This is the mail archive of the guile@cygnus.com mailing list for the guile project.
| Index Nav: | [Date Index] [Subject Index] [Author Index] [Thread Index] | |
|---|---|---|
| Message Nav: | [Date Prev] [Date Next] | [Thread Prev] [Thread Next] |
On 30 Oct 1998, Russ McManus wrote:
> Jay-
>
> I'm very sorry that I assumed that you didn't know much Scheme,
> obviously I was wrong.
>
no, I was a jack-ass to get my back up at what you said. I'd just settled
down at my desk after some horrific meeting and I was in a bad mood.

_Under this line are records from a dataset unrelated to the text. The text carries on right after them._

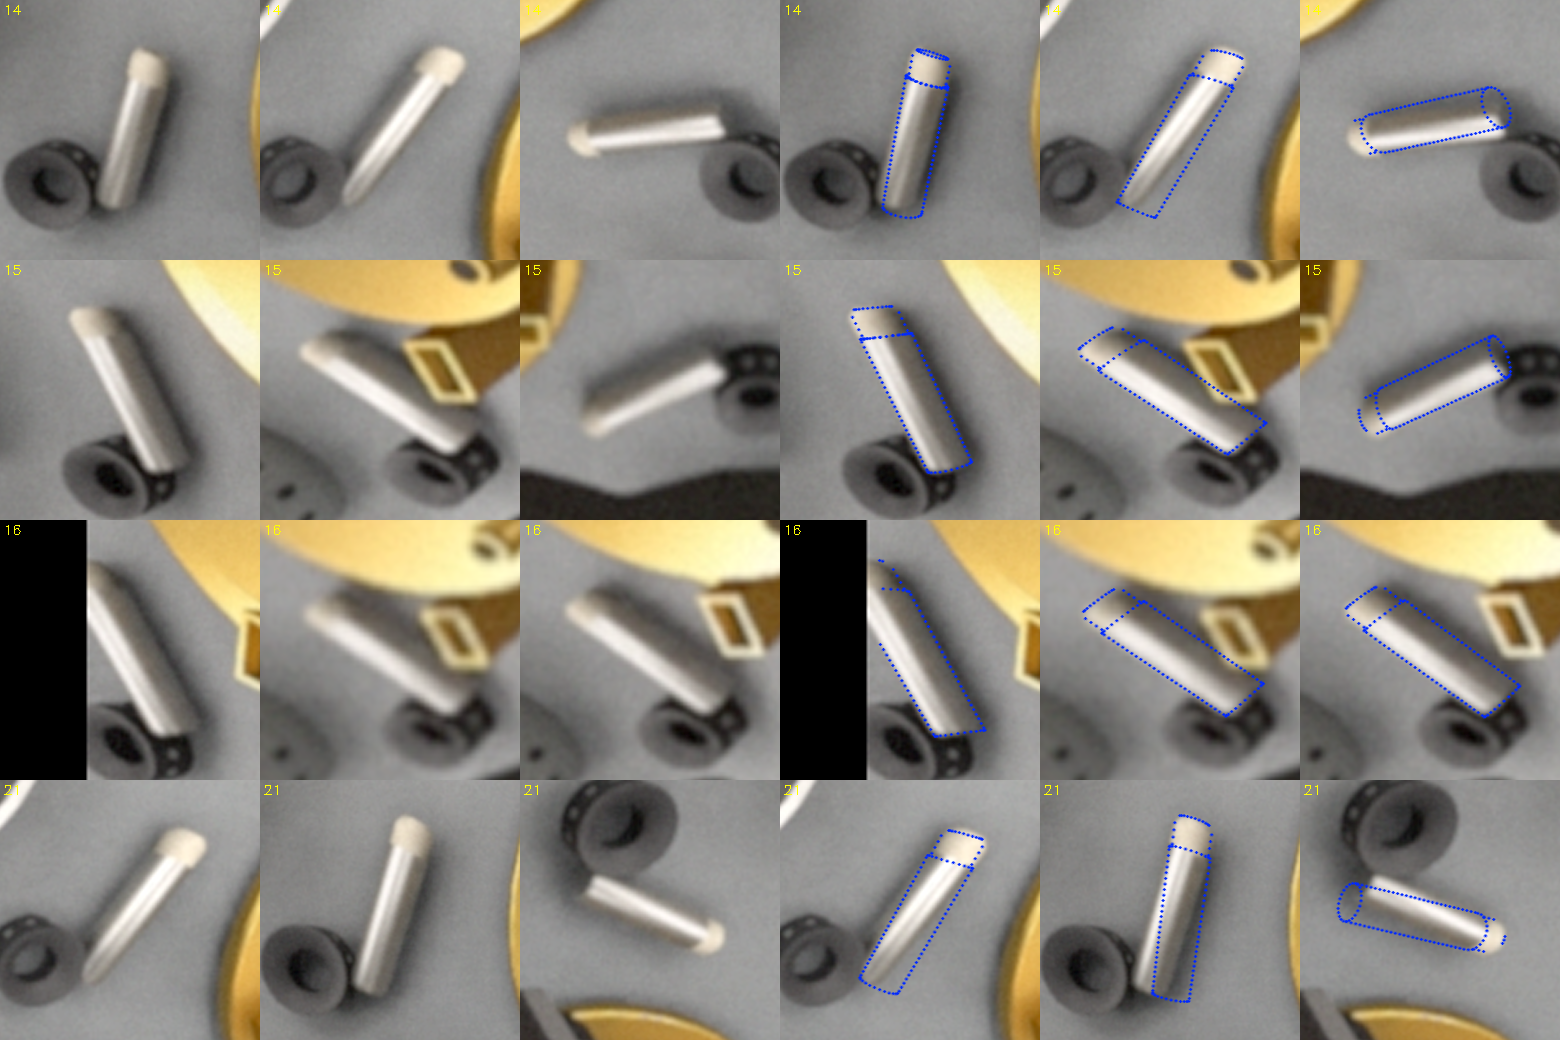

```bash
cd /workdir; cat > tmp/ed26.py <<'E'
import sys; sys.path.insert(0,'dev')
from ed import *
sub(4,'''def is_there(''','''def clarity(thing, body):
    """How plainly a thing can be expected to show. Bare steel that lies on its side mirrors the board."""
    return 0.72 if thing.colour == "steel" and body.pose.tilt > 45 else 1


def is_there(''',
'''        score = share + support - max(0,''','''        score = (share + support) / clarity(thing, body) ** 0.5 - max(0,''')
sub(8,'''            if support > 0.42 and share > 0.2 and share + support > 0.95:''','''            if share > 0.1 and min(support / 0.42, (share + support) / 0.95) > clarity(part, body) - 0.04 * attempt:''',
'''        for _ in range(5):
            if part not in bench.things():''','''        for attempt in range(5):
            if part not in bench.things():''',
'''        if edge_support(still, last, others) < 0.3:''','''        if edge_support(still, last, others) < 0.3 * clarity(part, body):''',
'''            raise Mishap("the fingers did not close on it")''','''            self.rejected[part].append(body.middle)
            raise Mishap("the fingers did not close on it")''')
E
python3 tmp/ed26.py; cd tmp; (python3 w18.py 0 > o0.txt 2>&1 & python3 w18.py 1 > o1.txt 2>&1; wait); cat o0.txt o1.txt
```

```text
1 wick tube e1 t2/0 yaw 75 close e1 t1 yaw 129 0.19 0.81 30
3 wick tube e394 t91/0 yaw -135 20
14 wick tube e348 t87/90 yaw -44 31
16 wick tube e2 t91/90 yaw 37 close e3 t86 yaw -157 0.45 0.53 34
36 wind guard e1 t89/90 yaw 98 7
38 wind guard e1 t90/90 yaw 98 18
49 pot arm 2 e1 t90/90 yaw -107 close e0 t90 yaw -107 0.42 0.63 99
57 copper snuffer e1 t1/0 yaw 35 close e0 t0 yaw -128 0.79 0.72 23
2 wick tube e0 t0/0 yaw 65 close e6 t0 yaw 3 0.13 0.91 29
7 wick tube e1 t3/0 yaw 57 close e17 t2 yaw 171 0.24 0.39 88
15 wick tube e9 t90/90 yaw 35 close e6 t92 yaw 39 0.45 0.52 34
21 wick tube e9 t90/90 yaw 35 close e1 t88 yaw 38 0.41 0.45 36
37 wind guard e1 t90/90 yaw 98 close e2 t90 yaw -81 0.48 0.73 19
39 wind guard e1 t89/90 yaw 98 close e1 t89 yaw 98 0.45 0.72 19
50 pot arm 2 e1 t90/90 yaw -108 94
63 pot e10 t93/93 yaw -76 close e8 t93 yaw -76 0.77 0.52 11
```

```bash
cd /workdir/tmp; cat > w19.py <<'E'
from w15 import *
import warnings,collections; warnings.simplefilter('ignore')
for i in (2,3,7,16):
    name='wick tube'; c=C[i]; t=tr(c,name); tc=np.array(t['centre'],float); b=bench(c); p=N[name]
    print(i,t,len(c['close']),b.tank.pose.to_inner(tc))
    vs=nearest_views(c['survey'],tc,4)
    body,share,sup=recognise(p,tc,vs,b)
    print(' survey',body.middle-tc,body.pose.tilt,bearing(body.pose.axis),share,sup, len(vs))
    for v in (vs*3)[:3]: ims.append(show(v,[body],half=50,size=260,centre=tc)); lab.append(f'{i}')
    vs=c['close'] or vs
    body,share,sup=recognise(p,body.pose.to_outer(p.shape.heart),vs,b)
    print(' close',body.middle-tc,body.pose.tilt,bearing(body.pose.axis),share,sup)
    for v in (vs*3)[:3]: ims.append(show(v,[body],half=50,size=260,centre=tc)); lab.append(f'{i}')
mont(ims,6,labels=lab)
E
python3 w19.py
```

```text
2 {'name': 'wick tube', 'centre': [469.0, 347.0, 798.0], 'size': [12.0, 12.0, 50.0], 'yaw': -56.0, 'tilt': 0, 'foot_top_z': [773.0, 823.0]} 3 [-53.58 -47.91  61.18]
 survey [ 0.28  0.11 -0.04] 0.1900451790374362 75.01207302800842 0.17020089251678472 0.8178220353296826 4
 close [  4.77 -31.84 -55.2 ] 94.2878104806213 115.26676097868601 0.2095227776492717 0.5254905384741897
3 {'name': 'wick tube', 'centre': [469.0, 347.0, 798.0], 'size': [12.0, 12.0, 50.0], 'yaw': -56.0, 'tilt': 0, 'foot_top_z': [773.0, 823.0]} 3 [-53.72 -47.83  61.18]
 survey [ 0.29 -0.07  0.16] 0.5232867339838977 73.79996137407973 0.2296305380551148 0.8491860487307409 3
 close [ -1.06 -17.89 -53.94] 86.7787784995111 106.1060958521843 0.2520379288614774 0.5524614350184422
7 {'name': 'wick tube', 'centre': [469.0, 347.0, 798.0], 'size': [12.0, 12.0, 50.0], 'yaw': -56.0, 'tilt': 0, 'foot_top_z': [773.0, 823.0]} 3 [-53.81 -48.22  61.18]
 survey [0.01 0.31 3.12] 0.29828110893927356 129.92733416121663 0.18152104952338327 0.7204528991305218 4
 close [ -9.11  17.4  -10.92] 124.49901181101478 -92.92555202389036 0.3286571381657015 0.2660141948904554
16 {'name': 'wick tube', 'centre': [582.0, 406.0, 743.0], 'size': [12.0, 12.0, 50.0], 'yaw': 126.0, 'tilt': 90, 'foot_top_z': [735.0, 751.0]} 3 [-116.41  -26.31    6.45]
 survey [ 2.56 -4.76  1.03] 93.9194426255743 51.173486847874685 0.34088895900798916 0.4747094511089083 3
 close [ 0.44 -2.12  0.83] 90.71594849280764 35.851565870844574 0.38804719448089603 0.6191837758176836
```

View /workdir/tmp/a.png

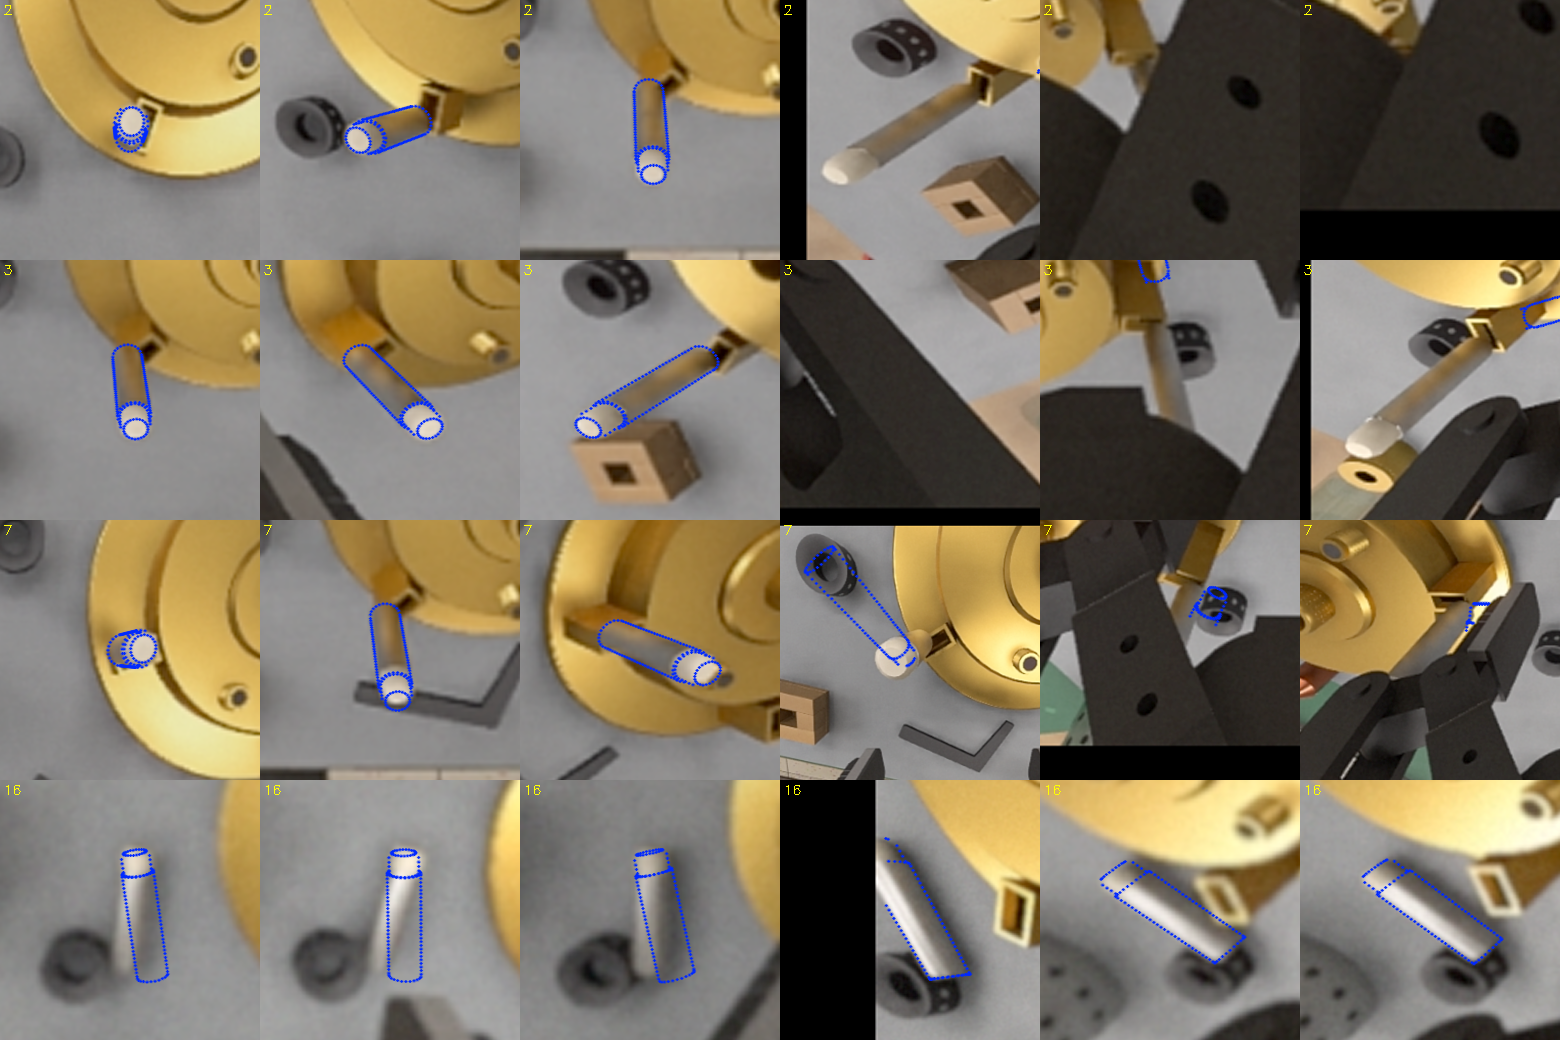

I must confess that although I've been studying Scheme for a while now, I
really am a bit rusty at practical Scheme programming; you guessed
correctly.
> > > > In my experience, functional style Scheme code is concise and, unless
> > > > you're careful, slow.
> > >
> > > This is an attribute of a particular implementation, not an intrinsic
> > > property of the language.
> >
> > no, purely functional code is intrinsically slow.
>
> Hmm. I think your definition of slow and mine are different. Could
> you clarify what you mean when you say 'slow'? How do you account for
> the performance of Stalin?
>
a while back I posted something like this:
hash->keys could be written in Scheme like this
(define entry->key cadr)
(define hash->keys
(lambda (mytab)
;; maybe do some type-checking here
(let* ((vec (cdr mytab))
(vec-len (vector-length vec)))
(do ((keys '())
(i 0 (+ i 1))
(bucket (vector-ref vec 0) (vector-ref vec i)))
((>= i vec-len) keys)
(do ((entry-list bucket (cdr entry-list)))
((null? entry-list))
(let* ((entry (car entry-list))
(key (entry->key entry)))
(set! keys (cons key keys))))))))
here's what I would call a functional version:
(define hash->keys
(lambda (mytab)
(let ((bucket->keys (lambda (bucket) (map entry->key bucket)))
(entry->key cadr))
(apply append (map bucket->keys (vector->list (cdr mytab)))))))
the functional guy is sleek and pretty, but those "vector->list" and
"append" bits are performance killers.
> -russ
>
> --
> "C makes it easy to shoot yourself in the foot. C++ makes it
> harder, but when you do, it blows away your whole leg."